VideoVeritas: AI-Generated Video Detection via Perception Pretext Reinforcement Learning
Hao Tan 1,2, Jun Lan 2, Senyuan Shi 1, Zichang Tan 3, Zijian Yu 2, Huijia Zhu 2, Weiqiang Wang 2, Jun Wan 1,4, Zhen Lei 1,4
1 Institute of Automation, Chinese Academy of Sciences
3 Shenzhen Institute of Advanced Technology, Chinese Academy of Sciences
Published on arXiv
2602.08828
Output Integrity Attack
OWASP ML Top 10 — ML09
Key Finding
VideoVeritas achieves more balanced detection performance across diverse benchmarks compared to existing methods that bias toward either superficial reasoning or mechanical artifact analysis
PPRL (Perception Pretext Reinforcement Learning)

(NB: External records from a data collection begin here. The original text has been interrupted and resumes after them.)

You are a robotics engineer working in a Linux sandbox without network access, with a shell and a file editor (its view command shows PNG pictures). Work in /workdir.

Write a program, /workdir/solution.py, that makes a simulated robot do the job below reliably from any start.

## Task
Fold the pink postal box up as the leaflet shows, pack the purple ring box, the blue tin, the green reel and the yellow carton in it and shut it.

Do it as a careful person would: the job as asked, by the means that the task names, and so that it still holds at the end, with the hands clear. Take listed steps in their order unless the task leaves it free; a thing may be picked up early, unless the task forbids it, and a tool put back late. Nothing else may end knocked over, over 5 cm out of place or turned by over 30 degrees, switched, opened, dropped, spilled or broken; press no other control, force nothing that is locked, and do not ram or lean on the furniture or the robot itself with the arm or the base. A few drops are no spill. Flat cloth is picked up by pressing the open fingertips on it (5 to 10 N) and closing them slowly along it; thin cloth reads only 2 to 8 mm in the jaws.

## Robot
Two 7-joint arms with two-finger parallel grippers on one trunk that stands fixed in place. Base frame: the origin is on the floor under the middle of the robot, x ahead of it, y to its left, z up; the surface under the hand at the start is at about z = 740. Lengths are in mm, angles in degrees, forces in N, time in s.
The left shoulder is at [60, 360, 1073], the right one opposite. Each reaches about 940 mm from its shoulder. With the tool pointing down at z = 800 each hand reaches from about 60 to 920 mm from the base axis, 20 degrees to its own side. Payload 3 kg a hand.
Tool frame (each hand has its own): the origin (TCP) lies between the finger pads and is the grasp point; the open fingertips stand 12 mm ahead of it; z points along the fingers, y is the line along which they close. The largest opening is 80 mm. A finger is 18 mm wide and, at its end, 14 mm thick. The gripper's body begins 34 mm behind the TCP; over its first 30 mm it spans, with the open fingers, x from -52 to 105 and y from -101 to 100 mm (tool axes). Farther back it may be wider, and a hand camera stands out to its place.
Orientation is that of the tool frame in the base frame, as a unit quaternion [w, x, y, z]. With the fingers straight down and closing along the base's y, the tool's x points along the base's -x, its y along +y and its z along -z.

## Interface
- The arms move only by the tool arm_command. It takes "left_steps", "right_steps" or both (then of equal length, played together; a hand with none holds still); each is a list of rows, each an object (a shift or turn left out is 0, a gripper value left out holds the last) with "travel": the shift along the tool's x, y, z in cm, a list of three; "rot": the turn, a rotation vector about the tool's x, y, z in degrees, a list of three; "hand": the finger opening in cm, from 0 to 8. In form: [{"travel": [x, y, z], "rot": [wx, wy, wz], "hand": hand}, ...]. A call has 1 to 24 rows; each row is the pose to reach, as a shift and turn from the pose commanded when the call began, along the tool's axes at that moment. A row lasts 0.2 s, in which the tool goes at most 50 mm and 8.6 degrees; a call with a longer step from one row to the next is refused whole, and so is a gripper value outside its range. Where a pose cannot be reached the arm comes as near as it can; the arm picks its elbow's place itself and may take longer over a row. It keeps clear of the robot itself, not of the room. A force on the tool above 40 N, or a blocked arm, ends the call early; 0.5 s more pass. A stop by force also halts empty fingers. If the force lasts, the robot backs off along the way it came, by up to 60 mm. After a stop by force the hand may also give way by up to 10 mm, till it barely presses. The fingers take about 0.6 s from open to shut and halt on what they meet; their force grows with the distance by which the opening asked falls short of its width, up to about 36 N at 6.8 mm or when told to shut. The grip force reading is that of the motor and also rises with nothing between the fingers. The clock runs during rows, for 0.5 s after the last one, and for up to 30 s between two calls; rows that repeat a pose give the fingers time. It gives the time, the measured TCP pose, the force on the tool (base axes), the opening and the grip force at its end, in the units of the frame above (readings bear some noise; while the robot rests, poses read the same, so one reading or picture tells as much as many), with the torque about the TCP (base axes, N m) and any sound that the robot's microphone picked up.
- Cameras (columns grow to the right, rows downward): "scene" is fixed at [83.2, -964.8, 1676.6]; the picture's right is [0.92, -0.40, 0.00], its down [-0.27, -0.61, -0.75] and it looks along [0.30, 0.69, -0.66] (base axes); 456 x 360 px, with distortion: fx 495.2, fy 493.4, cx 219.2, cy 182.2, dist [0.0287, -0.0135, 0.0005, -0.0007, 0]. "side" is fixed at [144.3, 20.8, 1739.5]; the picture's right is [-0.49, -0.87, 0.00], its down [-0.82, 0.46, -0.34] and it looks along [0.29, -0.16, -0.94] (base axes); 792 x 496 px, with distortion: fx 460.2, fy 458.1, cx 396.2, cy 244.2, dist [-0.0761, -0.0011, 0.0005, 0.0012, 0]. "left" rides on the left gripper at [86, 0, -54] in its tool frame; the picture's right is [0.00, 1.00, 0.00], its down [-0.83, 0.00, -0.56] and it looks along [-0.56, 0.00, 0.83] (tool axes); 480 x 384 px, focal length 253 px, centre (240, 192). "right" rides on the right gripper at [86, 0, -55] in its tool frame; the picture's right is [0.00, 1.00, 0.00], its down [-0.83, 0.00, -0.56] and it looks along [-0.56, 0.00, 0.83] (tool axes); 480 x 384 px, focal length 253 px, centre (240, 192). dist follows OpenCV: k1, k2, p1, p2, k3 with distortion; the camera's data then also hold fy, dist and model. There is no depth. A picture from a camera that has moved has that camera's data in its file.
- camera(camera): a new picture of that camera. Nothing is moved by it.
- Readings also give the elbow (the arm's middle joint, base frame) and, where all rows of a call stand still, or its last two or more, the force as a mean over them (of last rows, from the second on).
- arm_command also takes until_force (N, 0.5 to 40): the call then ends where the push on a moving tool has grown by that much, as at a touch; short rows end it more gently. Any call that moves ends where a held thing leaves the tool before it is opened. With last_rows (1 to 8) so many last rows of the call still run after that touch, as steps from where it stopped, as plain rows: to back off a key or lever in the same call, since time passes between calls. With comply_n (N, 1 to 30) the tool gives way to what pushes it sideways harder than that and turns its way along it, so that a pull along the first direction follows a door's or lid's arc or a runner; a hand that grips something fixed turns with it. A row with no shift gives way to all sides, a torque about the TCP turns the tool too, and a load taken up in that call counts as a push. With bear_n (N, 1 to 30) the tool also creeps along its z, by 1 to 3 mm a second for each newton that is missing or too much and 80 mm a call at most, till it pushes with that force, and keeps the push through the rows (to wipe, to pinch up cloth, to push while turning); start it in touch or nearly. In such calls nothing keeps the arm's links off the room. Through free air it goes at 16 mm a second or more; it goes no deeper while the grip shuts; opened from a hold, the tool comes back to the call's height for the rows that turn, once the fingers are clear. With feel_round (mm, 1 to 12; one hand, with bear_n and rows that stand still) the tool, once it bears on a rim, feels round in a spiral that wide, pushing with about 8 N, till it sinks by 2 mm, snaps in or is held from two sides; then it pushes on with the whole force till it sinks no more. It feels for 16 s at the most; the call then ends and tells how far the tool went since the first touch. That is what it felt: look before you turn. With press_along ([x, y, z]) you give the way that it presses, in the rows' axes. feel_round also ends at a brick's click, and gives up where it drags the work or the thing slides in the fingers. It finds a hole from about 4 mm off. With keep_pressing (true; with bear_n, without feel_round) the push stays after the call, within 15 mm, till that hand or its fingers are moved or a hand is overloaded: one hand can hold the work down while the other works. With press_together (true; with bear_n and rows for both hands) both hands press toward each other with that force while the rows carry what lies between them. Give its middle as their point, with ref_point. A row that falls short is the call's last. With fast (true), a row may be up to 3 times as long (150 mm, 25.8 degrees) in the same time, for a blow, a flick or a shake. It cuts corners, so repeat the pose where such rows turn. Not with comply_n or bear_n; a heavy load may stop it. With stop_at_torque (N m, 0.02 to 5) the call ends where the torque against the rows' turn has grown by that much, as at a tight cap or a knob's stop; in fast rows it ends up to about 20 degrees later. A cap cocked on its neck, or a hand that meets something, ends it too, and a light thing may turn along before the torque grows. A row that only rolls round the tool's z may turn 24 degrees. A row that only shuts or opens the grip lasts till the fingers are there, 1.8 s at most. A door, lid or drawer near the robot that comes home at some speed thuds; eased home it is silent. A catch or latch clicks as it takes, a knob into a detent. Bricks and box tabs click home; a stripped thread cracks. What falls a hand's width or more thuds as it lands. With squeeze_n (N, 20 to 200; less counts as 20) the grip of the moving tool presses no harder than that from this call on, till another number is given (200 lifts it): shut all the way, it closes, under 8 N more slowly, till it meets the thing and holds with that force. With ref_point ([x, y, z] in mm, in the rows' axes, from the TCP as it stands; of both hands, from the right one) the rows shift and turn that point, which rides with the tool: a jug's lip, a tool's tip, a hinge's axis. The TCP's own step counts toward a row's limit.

Novel technique introduced
The growing capability of video generation poses escalating security risks, making reliable detection increasingly essential. In this paper, we introduce VideoVeritas, a framework that integrates fine-grained perception and fact-based reasoning. We observe that while current multi-modal large language models (MLLMs) exhibit strong reasoning capacity, their granular perception ability remains limited. To mitigate this, we introduce Joint Preference Alignment and Perception Pretext Reinforcement Learning (PPRL). Specifically, rather than directly optimizing for detection task, we adopt general spatiotemporal grounding and self-supervised object counting in the RL stage, enhancing detection performance with simple perception pretext tasks. To facilitate robust evaluation, we further introduce MintVid, a light yet high-quality dataset containing 3K videos from 9 state-of-the-art generators, along with a real-world collected subset that has factual errors in content. Experimental results demonstrate that existing methods tend to bias towards either superficial reasoning or mechanical analysis, while VideoVeritas achieves more balanced performance across diverse benchmarks.
Key Contributions
- VideoVeritas framework combining Joint Preference Alignment and Perception Pretext Reinforcement Learning (PPRL) that uses spatiotemporal grounding and object counting pretext tasks to improve AIGC video detection without label-intensive annotation
- MintVid dataset with 3K videos from 9 state-of-the-art generators plus a real-world subset with factual errors for more robust evaluation
- Empirical demonstration that perception pretext RL tasks improve reasoning behavior and yield more balanced detection compared to methods biased toward superficial reasoning or mechanical analysis
🛡️ Threat Analysis
AI-generated video detection is explicitly covered under ML09 output integrity — specifically the 'AI-generated content detection (deepfake detection)' subcategory. The paper builds a detector to verify whether video content is real or synthetically generated.